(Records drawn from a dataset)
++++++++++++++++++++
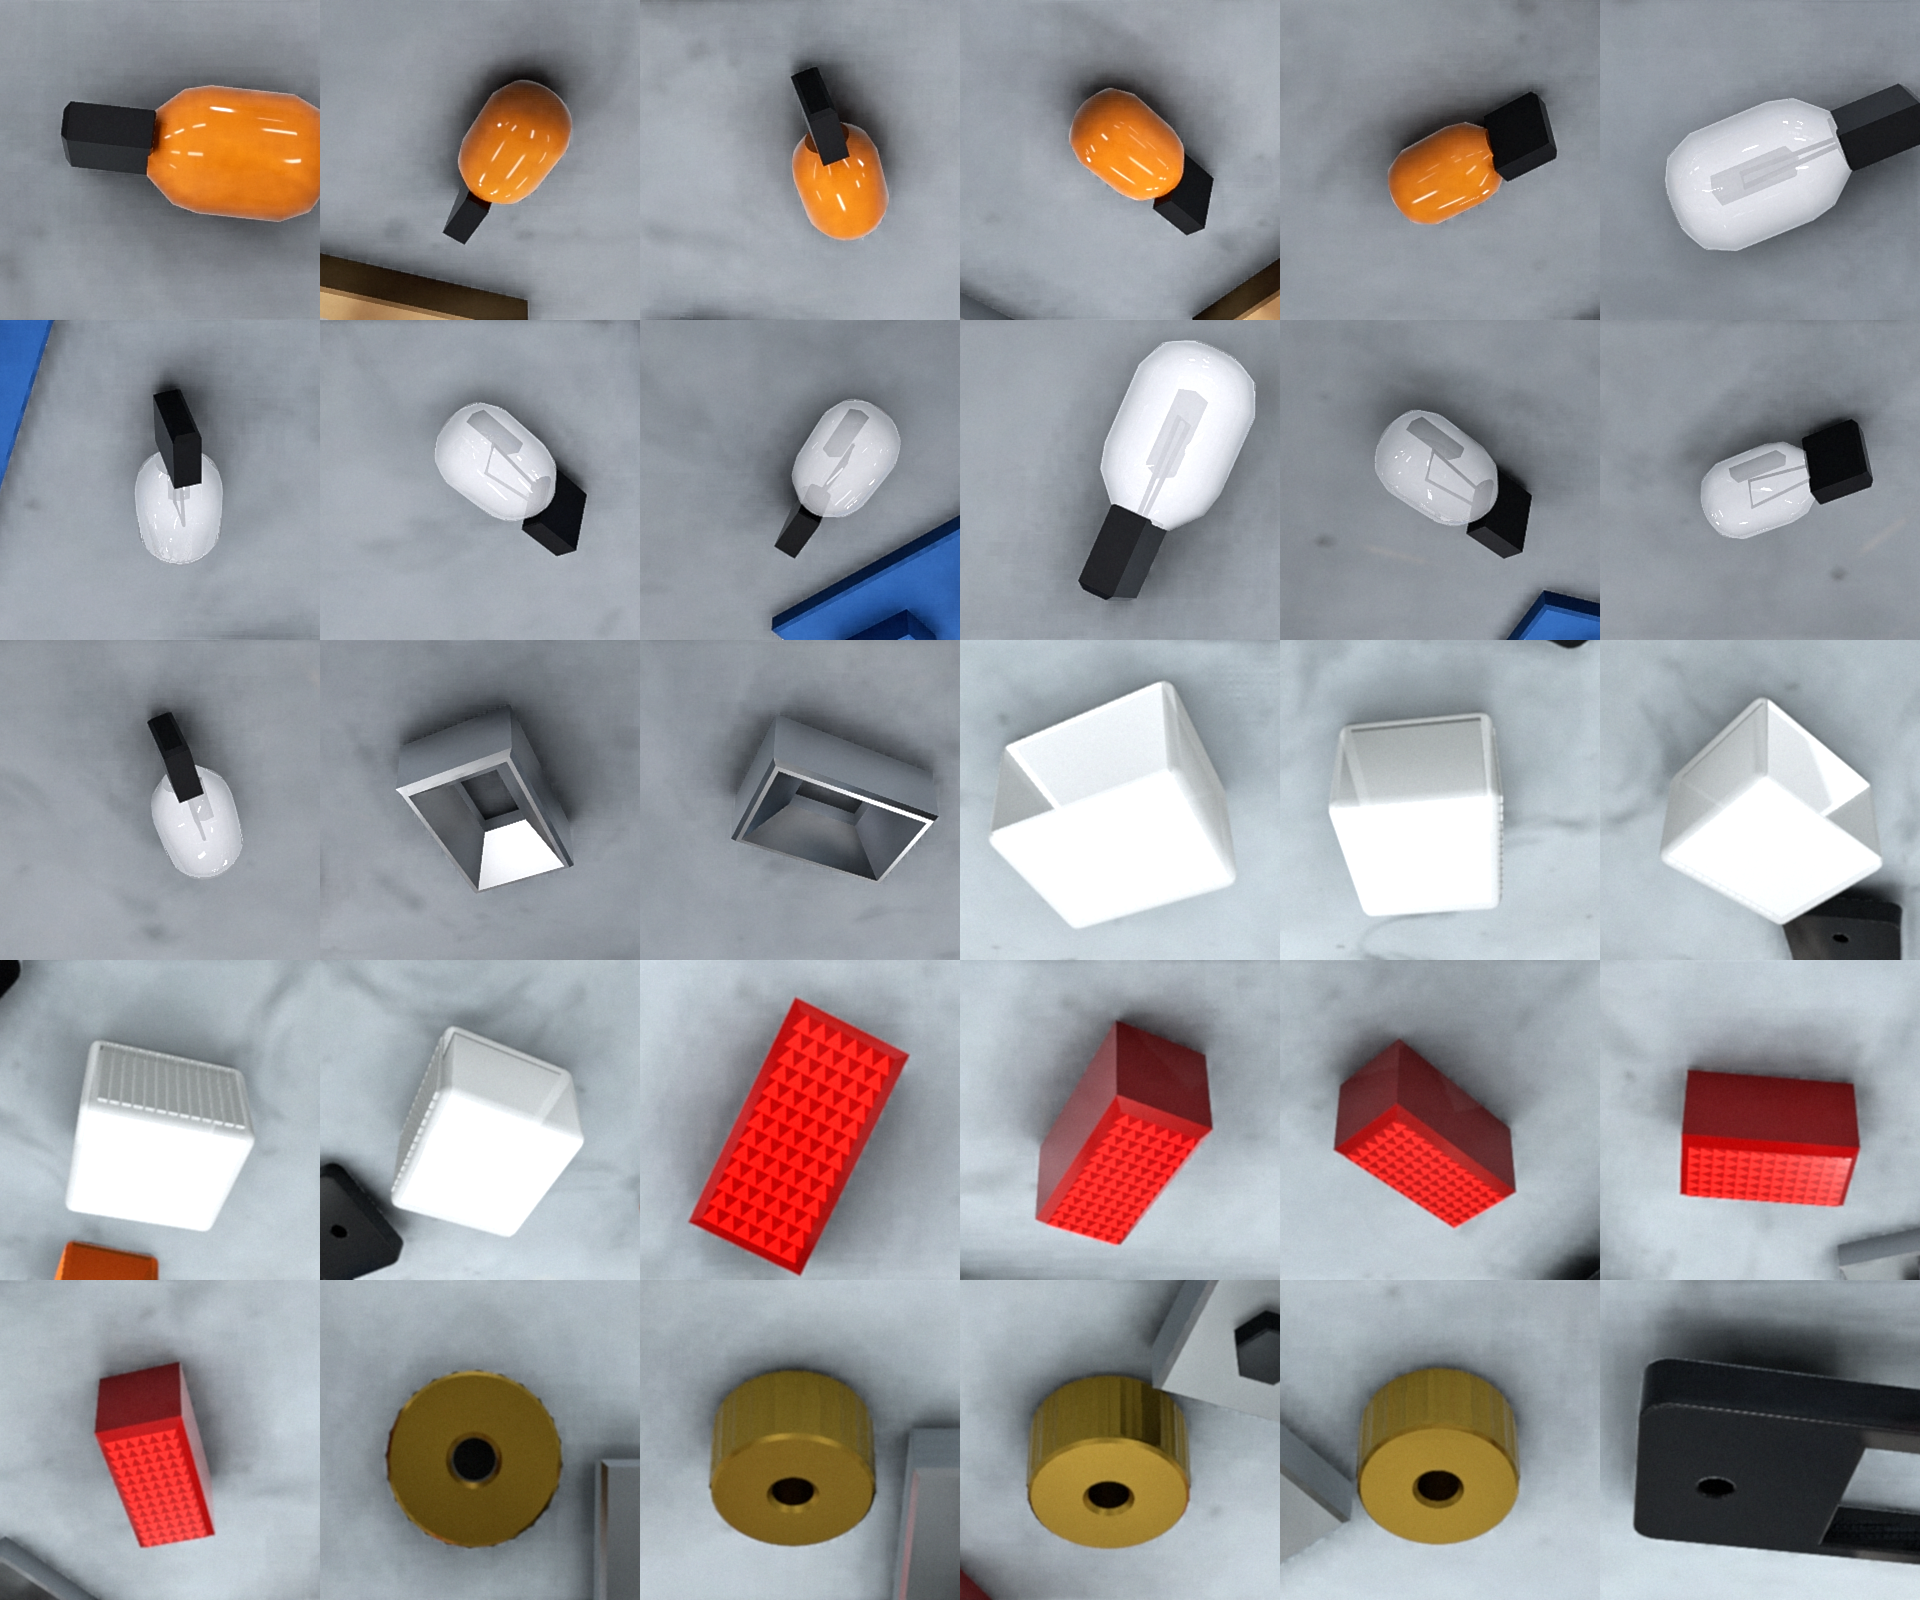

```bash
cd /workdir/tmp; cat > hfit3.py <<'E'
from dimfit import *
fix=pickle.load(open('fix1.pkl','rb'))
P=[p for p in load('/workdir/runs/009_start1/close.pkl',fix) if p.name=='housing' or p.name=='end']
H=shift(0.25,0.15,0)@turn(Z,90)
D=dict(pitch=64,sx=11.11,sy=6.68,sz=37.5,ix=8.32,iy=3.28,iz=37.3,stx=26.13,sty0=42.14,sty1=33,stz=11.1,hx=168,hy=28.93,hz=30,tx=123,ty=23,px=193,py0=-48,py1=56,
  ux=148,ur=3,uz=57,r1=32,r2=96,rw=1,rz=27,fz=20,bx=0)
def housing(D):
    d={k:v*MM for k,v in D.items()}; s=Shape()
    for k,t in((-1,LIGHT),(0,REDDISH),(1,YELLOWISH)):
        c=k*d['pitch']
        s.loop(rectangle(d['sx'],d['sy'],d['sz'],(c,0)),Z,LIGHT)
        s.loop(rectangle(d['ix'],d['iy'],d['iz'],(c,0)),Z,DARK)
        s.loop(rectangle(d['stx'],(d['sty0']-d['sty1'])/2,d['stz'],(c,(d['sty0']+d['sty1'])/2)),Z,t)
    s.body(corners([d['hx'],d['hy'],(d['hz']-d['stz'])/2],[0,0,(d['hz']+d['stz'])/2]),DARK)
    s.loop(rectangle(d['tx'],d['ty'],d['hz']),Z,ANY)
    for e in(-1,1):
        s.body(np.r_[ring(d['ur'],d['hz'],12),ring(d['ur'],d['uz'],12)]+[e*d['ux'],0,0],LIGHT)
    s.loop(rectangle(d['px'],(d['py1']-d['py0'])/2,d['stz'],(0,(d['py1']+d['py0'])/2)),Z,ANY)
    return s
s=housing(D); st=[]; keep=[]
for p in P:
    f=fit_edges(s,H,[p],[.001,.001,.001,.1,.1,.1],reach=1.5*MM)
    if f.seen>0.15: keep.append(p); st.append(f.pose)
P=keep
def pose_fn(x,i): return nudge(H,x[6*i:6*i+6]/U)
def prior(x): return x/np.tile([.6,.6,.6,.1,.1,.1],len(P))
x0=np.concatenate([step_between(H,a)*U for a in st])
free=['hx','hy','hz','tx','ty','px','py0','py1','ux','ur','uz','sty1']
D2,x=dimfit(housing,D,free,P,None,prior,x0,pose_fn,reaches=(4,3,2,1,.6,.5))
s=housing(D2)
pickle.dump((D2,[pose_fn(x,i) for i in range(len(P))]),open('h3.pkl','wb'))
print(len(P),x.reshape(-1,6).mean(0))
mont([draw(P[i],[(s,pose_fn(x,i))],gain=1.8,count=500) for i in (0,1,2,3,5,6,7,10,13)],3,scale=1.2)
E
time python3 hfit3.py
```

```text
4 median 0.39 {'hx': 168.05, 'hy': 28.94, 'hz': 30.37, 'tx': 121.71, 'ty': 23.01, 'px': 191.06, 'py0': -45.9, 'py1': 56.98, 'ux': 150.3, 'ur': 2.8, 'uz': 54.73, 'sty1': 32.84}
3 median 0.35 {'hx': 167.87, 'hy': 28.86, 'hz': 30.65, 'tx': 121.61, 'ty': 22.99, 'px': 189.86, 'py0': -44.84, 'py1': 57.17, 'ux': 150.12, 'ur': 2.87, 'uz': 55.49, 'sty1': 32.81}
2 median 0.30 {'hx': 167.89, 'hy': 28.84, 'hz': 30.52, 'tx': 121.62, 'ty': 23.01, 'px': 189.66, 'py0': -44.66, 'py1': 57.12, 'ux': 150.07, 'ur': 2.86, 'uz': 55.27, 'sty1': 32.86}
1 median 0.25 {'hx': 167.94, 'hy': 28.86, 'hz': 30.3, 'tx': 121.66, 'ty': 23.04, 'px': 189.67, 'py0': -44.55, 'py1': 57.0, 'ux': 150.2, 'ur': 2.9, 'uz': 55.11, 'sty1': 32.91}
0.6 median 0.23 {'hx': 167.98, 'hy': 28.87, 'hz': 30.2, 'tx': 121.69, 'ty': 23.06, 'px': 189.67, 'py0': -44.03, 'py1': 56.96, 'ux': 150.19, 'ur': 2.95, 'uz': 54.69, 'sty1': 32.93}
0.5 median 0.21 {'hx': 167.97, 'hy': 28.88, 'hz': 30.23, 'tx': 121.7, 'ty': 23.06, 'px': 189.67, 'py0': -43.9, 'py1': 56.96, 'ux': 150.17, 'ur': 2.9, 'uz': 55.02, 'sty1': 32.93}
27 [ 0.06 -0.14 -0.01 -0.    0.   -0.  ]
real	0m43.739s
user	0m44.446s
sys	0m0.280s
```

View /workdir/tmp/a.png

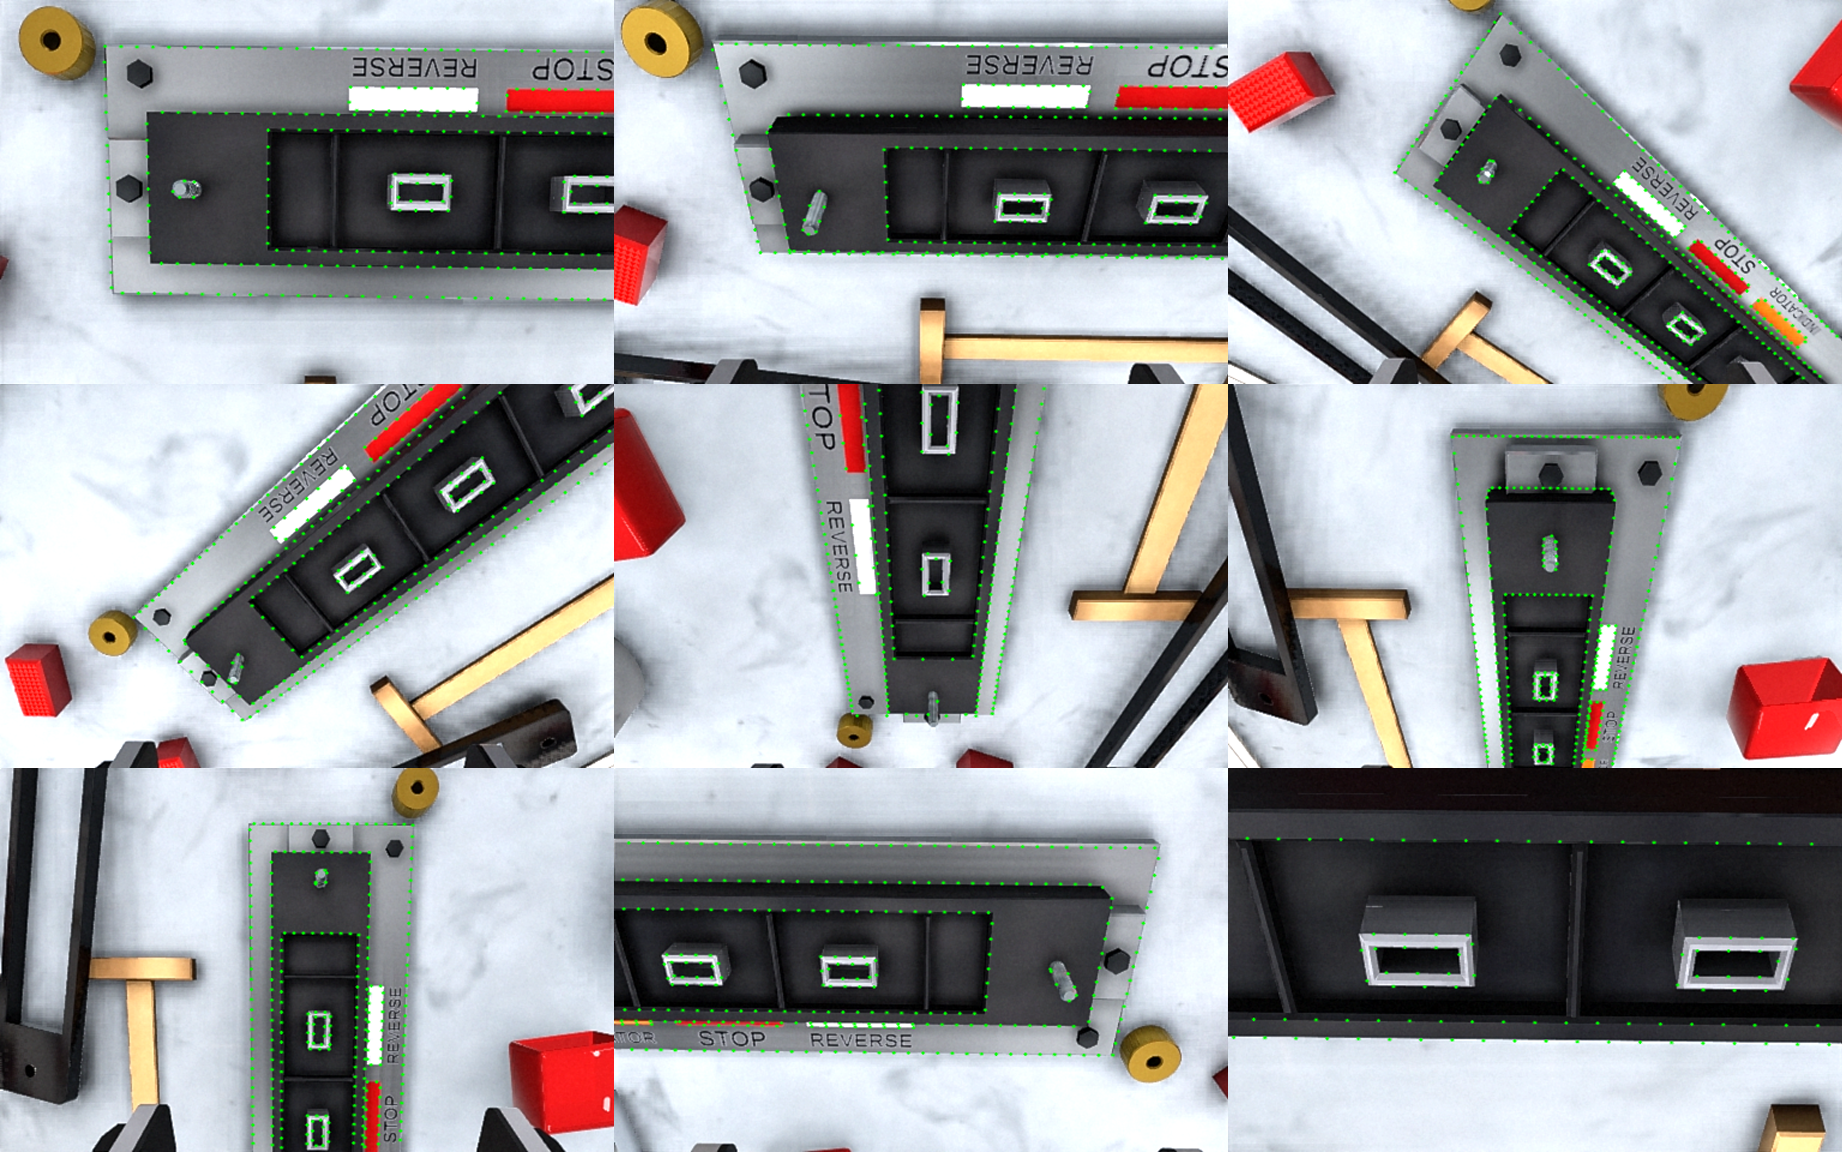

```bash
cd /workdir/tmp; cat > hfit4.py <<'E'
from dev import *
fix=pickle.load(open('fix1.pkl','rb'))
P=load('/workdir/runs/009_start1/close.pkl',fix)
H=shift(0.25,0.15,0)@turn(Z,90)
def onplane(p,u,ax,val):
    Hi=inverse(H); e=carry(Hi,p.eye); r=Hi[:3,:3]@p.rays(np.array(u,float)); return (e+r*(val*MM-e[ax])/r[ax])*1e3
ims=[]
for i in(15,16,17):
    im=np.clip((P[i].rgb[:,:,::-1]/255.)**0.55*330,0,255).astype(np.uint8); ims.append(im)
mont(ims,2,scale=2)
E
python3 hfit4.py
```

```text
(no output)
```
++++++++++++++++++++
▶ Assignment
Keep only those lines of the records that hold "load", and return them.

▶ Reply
fix=pickle.load(open('fix1.pkl','rb'))
P=[p for p in load('/workdir/runs/009_start1/close.pkl',fix) if p.name=='housing' or p.name=='end']
fix=pickle.load(open('fix1.pkl','rb'))
P=load('/workdir/runs/009_start1/close.pkl',fix)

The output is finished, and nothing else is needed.